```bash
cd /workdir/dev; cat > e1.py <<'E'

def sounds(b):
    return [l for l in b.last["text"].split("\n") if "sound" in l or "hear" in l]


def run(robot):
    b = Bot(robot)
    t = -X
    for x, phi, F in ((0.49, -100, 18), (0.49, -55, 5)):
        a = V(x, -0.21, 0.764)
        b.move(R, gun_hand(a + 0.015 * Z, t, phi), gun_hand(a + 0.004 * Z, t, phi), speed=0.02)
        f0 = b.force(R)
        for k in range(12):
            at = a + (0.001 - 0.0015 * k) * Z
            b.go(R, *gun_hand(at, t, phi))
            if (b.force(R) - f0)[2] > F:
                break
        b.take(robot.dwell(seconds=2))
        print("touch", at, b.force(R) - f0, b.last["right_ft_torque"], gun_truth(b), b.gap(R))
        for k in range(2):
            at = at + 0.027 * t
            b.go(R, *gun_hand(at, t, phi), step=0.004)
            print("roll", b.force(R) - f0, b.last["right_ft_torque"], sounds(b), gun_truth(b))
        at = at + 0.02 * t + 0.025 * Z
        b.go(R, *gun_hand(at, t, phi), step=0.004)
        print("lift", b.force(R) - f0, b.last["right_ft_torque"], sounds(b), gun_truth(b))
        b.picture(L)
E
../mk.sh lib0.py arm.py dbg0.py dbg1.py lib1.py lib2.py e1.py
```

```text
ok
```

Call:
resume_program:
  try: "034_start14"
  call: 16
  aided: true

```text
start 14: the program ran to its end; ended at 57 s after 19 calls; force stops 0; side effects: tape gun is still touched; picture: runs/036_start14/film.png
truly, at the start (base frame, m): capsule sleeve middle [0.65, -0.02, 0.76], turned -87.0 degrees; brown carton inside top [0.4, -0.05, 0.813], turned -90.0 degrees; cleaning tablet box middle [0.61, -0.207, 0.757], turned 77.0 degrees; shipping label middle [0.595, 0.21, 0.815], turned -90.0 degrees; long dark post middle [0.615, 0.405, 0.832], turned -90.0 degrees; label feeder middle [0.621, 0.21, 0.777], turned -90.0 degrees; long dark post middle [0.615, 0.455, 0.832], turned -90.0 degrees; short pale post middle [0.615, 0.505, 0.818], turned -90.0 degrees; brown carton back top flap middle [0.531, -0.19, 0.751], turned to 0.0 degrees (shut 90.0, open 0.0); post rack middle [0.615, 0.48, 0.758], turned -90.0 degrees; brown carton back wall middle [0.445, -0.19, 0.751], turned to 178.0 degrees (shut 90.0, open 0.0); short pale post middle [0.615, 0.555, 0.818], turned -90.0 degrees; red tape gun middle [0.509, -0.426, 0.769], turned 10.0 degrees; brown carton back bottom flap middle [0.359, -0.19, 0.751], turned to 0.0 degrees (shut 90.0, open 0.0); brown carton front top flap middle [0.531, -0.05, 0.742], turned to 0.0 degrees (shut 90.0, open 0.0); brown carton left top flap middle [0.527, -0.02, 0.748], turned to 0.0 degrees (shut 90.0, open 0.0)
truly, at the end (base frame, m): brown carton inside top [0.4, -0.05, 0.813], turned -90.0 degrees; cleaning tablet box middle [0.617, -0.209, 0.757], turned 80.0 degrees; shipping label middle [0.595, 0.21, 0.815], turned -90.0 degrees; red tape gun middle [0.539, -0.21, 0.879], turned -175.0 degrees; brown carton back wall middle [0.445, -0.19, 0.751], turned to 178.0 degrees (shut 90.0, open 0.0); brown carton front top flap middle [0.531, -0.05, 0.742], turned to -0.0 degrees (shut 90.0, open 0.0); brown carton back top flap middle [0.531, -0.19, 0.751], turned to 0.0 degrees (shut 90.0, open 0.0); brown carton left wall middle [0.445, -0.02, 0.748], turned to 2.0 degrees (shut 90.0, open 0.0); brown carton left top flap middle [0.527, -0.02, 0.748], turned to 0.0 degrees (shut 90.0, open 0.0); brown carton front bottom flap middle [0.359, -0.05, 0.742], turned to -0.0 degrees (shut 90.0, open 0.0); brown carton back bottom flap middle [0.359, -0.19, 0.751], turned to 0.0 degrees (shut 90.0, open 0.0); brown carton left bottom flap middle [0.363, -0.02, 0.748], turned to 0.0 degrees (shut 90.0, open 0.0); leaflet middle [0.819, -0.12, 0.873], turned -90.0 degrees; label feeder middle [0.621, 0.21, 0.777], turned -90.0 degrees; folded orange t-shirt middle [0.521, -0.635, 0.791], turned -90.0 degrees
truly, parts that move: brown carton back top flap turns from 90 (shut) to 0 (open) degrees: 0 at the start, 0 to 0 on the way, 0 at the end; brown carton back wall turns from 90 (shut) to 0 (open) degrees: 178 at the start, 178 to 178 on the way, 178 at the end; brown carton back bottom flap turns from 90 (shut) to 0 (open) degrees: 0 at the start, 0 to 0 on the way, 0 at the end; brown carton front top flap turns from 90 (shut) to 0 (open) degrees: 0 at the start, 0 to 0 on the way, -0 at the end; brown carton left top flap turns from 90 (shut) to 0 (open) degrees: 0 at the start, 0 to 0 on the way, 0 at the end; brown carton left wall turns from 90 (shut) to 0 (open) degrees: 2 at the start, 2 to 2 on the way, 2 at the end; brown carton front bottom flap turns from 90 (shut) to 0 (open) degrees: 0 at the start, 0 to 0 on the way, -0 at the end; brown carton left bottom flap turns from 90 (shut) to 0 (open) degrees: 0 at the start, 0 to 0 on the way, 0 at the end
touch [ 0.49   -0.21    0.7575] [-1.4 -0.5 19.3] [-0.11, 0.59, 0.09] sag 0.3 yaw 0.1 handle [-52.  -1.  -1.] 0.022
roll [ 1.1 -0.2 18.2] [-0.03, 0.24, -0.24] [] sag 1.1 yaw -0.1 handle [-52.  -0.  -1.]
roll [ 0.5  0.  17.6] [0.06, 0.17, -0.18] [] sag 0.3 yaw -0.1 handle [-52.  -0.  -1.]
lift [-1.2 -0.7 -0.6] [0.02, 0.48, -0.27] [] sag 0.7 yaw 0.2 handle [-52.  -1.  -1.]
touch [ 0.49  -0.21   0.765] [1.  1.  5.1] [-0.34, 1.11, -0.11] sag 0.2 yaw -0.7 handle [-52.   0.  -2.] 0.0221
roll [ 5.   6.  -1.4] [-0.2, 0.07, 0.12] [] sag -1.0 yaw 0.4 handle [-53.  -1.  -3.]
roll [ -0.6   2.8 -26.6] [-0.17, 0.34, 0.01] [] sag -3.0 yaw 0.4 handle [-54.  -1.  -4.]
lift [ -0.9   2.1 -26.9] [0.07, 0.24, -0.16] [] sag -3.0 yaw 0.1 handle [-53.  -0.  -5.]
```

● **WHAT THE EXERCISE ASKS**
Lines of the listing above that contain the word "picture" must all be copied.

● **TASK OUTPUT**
        b.picture(L)
start 14: the program ran to its end; ended at 57 s after 19 calls; force stops 0; side effects: tape gun is still touched; picture: runs/036_start14/film.png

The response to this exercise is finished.